Yesterday was the reason people live in South Florida. The skies were a cloudless blue. Humidity was low and the temperature never got above a pleasant 80*. It was perfect. It’s January and this is our winter.
My freshman English teacher assigned us to write how we envisioned the world. I don’t remember the words I wrote only her comments written in red on the top of my paper. I wrote my vision of a perfect world and she wrote “how boring” that would be.
She didn’t know my parents had divorced earlier that year and that my dad took my younger brother and moved to another state. She didn’t know mom and I also moved and were living far from family. She didn’t know my perfect world had been turned upside down.
How could there be a problem with perfect? If it were boring it wouldn’t be perfect. How did my teacher not get that?
In the years since I’ve learned a lot about perfection and perspective. I know that most of our days are average and ordinary. They are doing the mundane things that must be done. We’re buying groceries and preparing meals. We’re doing laundry and washing dishes, sitting in meetings and standing in lines. We’re fighting traffic in our daily commute while trying to remember everything on our to-do list for the day.

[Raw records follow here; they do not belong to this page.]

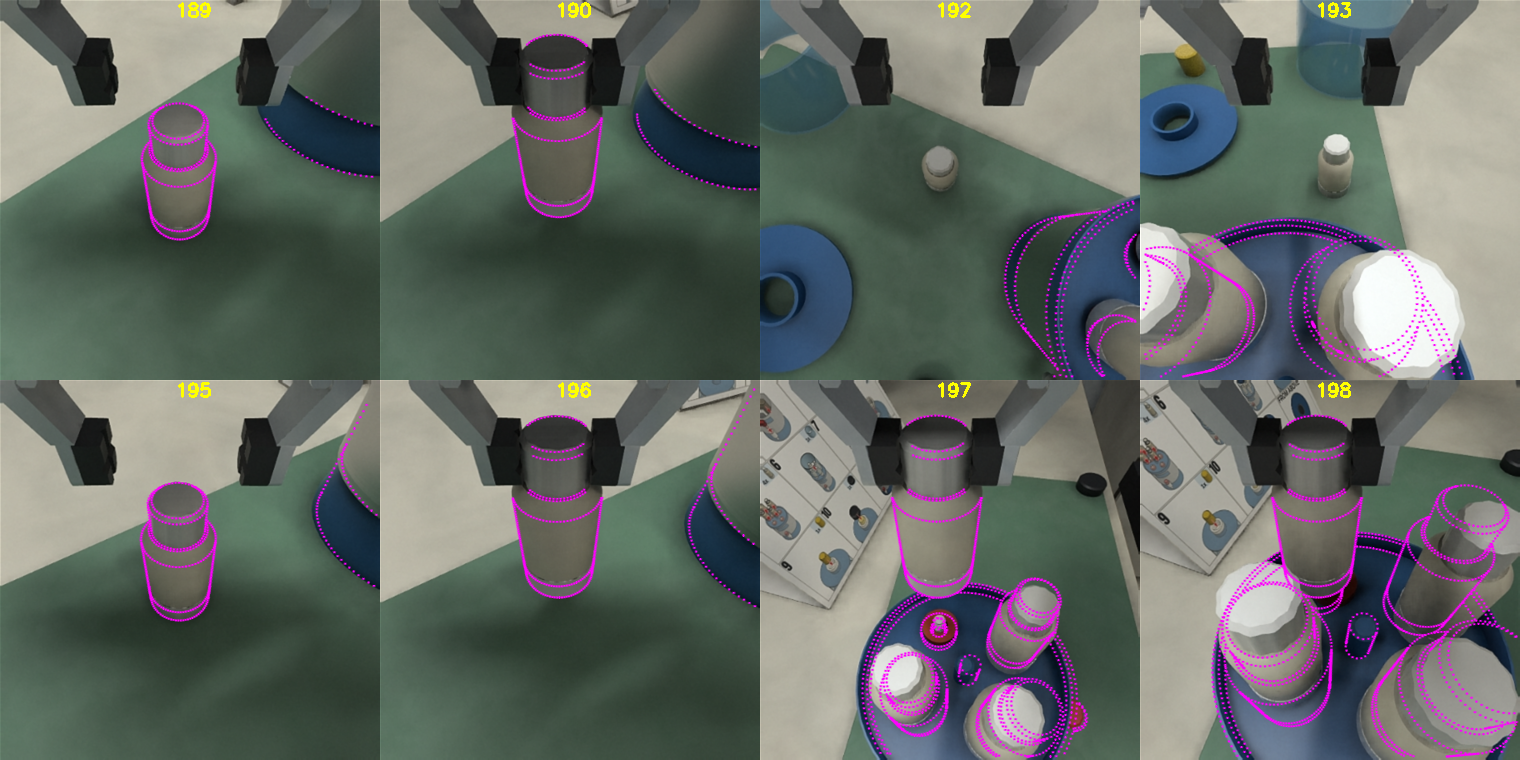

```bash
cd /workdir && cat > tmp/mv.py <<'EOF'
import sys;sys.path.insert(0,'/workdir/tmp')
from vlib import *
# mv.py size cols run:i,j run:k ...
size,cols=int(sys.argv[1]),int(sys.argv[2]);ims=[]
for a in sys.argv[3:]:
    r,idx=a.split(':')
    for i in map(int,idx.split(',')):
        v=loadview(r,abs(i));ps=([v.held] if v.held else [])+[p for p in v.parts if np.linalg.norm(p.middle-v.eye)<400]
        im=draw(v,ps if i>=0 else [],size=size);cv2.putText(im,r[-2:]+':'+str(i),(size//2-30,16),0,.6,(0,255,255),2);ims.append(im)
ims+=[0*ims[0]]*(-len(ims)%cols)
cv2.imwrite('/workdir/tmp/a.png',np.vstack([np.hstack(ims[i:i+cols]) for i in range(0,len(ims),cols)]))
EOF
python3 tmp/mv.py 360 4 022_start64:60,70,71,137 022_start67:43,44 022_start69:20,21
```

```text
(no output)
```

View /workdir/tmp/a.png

If we’re honest, on the days nothing breaks down they are perfect. And perhaps, some would say, boring.
So what is perfect? Is it blue skies and 80* in winter?
If I could, I’d live somewhere else July – September. The humidity is stifling and temperatures rarely get below 77. Heat + humidity = feels like in the 90’s. Every day, month after muggy month.
But we stay because we love palm trees and the close proximity to the ocean. We know the promise of winter. The same reasons some stay through snowy winters. They know the promise of summer.
Perfect is personal. That’s what my teacher didn’t understand.
When my parents divorced I still went to school, mom and I still went to church. We did all the same things but it wasn’t the same. What was ordinary before now looked perfect. Obviously it wasn’t for my parents but it was for my 13 year old self.
It would seem the route to perfection is through hard times. Through times that aren’t comfortable. The prettiest roses I’ve seen grow in climates with cold, snowy winters.
The weather is simply an analogy for how it is in life. It helps me see that a day of doing all the things can be perfect, if not spectacular.